Princess Anne revealed the pressures on members of the Royal Family is always harder on the young. Pictured: The Princess Royal in 1973
As former Olympian-turned-lady-in-waiting Jane Holderness-Roddam explains, ‘She got back on and competed. She was that concussed that she couldn’t remember and to this day she doesn’t remember the rest of the course.’
I also went to see a pair of very well-known ex-colleagues who worked with her on bringing the 2012 Olympics to London.
Ex-Mayor and now PM Boris Johnson recalls her ‘integral’ part in it all. Games chairman Lord [Sebastian] Coe remains in affectionate awe of a fellow Olympian with whom he has spent years on various grand sporting committees.
‘As I always reminded our colleagues sitting around the table, while we’ve sauntered into a board meeting at two o’clock, she’s probably opened five hospitals by the time she’s even had lunch,’ says Lord Coe, adding that he has always loved the princess’s bracing approach to the fudge and flannel that are part of committee culture.
The double-gold-winning head of world athletics bursts out laughing as he recalls the meeting at which some blazered windbag was ploughing on with a pointless contribution.

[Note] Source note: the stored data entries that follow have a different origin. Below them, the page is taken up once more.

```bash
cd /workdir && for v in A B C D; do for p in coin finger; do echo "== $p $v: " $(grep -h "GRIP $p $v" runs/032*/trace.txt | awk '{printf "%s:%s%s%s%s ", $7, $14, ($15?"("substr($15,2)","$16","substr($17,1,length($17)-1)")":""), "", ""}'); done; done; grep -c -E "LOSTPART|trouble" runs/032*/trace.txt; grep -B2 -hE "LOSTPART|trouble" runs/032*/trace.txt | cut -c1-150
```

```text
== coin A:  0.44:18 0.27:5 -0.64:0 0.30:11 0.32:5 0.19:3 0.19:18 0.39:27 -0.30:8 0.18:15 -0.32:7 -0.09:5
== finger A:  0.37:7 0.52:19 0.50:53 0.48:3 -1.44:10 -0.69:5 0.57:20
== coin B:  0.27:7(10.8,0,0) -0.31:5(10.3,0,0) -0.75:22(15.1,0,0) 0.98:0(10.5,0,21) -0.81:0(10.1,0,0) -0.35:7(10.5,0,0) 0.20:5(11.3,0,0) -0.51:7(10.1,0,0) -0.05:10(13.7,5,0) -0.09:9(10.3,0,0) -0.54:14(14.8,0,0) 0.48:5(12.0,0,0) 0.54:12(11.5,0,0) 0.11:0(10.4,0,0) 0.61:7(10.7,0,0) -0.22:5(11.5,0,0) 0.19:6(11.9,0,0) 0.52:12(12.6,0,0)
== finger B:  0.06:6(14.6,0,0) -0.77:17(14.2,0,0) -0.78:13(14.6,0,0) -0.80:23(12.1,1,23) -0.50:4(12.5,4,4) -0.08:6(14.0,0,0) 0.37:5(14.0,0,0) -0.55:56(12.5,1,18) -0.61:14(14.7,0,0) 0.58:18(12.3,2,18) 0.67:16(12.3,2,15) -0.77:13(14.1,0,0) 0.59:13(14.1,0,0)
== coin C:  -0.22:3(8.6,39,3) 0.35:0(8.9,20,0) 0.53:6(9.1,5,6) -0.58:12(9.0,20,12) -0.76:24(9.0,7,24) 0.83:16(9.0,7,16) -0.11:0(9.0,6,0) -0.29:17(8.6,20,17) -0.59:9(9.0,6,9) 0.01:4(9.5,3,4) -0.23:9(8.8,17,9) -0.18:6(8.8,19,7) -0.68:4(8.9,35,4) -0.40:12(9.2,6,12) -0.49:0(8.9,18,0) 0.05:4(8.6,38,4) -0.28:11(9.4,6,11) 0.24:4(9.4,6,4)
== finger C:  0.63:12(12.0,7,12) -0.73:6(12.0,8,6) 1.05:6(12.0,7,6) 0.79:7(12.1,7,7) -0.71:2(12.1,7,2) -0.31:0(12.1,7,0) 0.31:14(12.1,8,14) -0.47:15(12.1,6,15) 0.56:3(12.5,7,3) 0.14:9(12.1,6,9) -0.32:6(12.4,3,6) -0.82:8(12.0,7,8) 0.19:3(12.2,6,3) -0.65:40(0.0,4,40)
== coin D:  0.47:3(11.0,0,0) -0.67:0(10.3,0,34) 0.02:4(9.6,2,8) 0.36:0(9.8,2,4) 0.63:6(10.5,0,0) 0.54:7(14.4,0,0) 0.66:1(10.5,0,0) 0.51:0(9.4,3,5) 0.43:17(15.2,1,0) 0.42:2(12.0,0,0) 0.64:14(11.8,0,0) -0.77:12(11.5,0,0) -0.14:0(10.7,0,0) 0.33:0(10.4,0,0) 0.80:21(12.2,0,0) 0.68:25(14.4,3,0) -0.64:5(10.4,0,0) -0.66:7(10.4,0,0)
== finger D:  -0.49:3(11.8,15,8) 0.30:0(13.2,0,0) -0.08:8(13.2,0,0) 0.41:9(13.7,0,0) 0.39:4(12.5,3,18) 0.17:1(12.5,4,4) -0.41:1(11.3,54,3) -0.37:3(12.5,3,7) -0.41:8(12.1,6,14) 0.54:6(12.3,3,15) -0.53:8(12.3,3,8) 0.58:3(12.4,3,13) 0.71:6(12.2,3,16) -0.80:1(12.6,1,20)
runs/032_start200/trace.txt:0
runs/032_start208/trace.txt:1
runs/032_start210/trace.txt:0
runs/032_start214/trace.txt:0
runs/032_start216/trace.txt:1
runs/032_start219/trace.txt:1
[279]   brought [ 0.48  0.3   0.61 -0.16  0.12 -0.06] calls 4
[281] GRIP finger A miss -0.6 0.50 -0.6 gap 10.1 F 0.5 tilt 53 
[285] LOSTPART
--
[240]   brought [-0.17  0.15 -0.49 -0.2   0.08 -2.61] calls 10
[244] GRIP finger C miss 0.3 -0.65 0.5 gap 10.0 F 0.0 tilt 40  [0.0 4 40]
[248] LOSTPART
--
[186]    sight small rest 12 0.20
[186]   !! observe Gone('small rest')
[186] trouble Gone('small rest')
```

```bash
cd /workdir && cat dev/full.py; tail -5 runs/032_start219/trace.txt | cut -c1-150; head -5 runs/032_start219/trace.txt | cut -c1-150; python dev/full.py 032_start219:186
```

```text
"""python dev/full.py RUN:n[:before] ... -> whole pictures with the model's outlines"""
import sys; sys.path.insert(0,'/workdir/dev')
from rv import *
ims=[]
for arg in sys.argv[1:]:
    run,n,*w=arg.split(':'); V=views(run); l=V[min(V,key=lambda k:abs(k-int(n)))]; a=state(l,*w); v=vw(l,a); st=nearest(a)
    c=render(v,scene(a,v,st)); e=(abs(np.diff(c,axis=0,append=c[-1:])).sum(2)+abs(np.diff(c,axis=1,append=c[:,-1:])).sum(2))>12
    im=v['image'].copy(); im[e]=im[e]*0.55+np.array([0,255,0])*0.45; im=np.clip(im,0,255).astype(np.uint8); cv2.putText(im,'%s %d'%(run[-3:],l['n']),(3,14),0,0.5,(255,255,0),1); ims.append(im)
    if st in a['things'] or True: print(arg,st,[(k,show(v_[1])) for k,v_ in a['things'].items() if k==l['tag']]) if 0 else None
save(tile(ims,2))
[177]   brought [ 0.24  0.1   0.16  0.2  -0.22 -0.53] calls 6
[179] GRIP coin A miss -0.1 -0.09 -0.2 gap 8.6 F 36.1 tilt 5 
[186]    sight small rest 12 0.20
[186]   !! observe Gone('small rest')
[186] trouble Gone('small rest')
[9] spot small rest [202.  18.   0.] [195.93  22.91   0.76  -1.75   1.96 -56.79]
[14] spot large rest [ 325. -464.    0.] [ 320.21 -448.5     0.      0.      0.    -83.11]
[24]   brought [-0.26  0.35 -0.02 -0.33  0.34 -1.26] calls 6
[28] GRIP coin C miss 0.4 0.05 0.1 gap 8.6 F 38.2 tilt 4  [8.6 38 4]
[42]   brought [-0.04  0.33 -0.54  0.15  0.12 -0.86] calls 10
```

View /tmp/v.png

The princess leaned over to Coe, unaware that her microphone was still on, and whispered, ‘I think he is probably the most stupid person in world sport.’
‘This echoed around the room and I couldn’t quite get to the red button while I was listening to the words coming out!’ Coe remembers.
‘She never flinched. It was as though that never happened and we just moved on. But it is probably one of my favourite moments.’
The princess has had her share of tricky moments. After 70 years in the royal frontline, how could she not? Whether you are born royal or join the family like Kate and Meghan, it is never an easy ride.
And it is always harder on the young. Indeed, she is rather glad not to be starting out on the royal career path today.
‘The pressures that you’re seeing at the moment applied to the younger members of the family, it’s always worse because that’s what the media is interested in,’ she tells me.
‘That’s hard sometimes to deal with. Everybody’s been through it, but there was no social media in my day, so it probably has made it more difficult.’
Even so, her approach to the pitfalls of public life is clearly the same as the advice she gave her children all those years ago: ‘Get up, carry on…’
So, given her time all over again, what might she have done differently? A life in the Forces, perhaps?
She smiles. ‘I’m not going to indulge in ‘what if?’,’ she replies. ‘That’s too difficult.’
- Anne: The Princess Royal At 70 will be shown tonight at 9pm on ITV.